Quel giorno Gesù uscì di casa e sedette in riva al mare. Si radunò attorno a lui tanta folla che egli salì su una barca e si mise a sedere, mentre tutta la folla stava sulla spiaggia.

Egli parlò loro di molte cose con parabole. E disse: «Ecco, il seminatore uscì a seminare. Mentre seminava, una parte cadde lungo la strada; vennero gli uccelli e la mangiarono. Un’altra parte cadde sul terreno sassoso, dove non c’era molta terra; germogliò subito, perché il terreno non era profondo, ma quando spuntò il sole fu bruciata e, non avendo radici, seccò. Un’altra parte cadde sui rovi, e i rovi crebbero e la soffocarono. Un’altra parte cadde sul terreno buono e diede frutto: il cento, il sessanta, il trenta per uno. Chi ha orecchi, ascolti».

 

Messaggi per noi

Matteo raccoglie nel c. 13 una piccolo manuale per i futuri missionari della chiesa. Anche essi dovranno fare i conti con lo scandalo del rifiuto della parola del regno. Il tempo del cammino della comunità nella storia non è  il tempo del raccolto finale, ma della continua attività di seminare la parola di Gesù. Questa è anche l’azione pastorale: conquistare qualcuno di più alla causa del regno di Dio.

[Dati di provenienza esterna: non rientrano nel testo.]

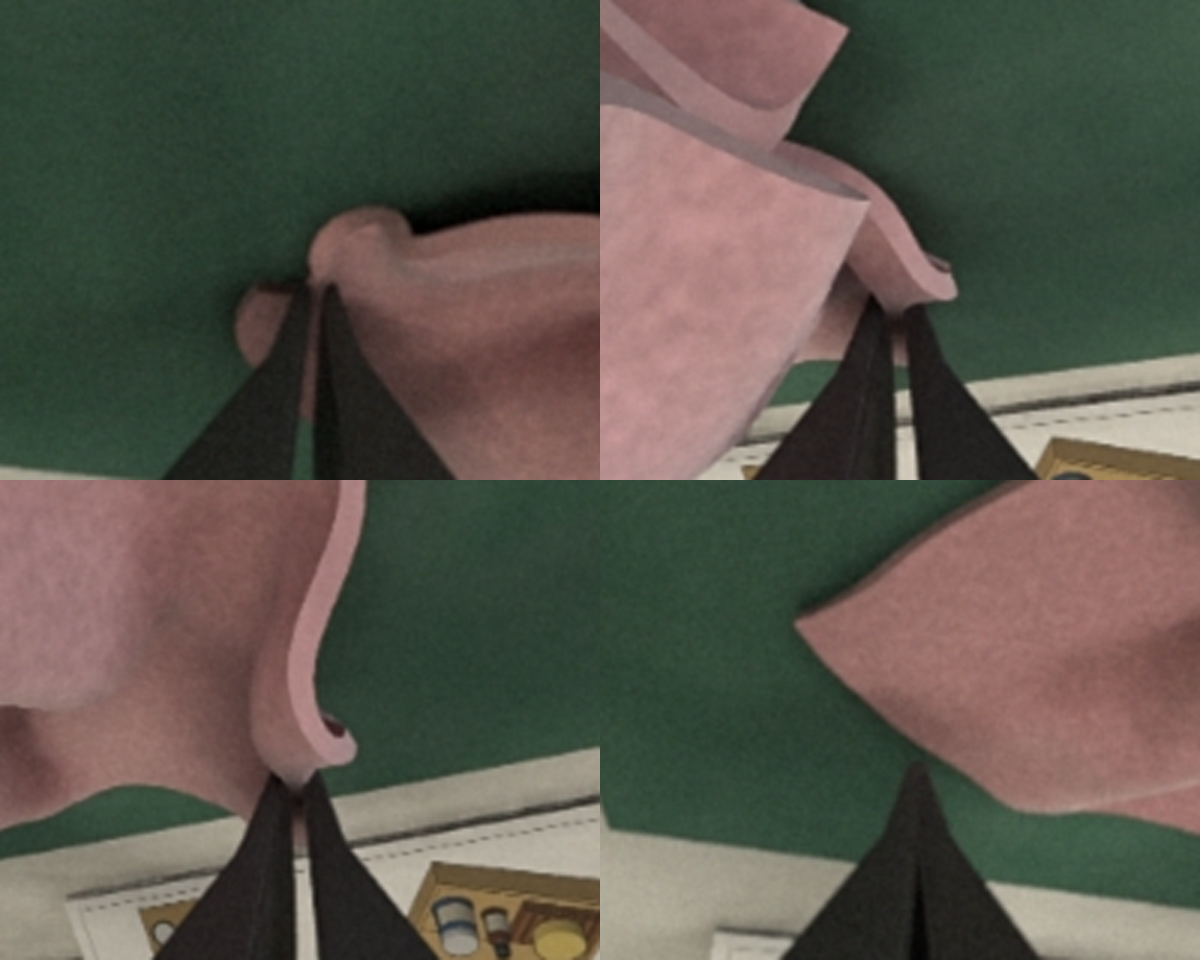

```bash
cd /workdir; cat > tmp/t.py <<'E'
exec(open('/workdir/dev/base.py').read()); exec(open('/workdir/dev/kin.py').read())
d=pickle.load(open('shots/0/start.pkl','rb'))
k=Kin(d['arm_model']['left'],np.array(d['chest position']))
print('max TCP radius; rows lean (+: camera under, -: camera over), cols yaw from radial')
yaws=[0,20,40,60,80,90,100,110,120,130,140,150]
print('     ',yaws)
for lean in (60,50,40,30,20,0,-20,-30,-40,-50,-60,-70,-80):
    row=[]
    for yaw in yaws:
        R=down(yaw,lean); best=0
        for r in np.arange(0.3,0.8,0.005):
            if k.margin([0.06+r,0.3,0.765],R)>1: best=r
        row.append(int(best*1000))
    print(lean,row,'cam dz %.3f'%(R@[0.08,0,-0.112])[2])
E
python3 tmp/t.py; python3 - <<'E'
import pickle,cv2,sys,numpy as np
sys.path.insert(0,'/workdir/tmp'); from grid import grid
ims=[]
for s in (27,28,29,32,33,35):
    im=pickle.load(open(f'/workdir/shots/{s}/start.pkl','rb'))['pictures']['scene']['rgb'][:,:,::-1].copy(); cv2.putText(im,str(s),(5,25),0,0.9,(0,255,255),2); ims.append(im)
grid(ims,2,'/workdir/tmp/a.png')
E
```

Dio è descritto come una persona che semina. Il seme è la sua parola, il suo progetto, il suo disegno di salvezza. In verità si tratta di una proposta e non di una imposizione. Questa è una “novità” nella esperienza religiosa dei popoli. Le religioni antiche parlavano di Dio come di un potente che esercita il suo potere imponendo decreti e leggi. Il Dio di Gesù propone. Anche le grandi religioni hanno intuito che Dio è una persona che si rapporta alla nostra volontà.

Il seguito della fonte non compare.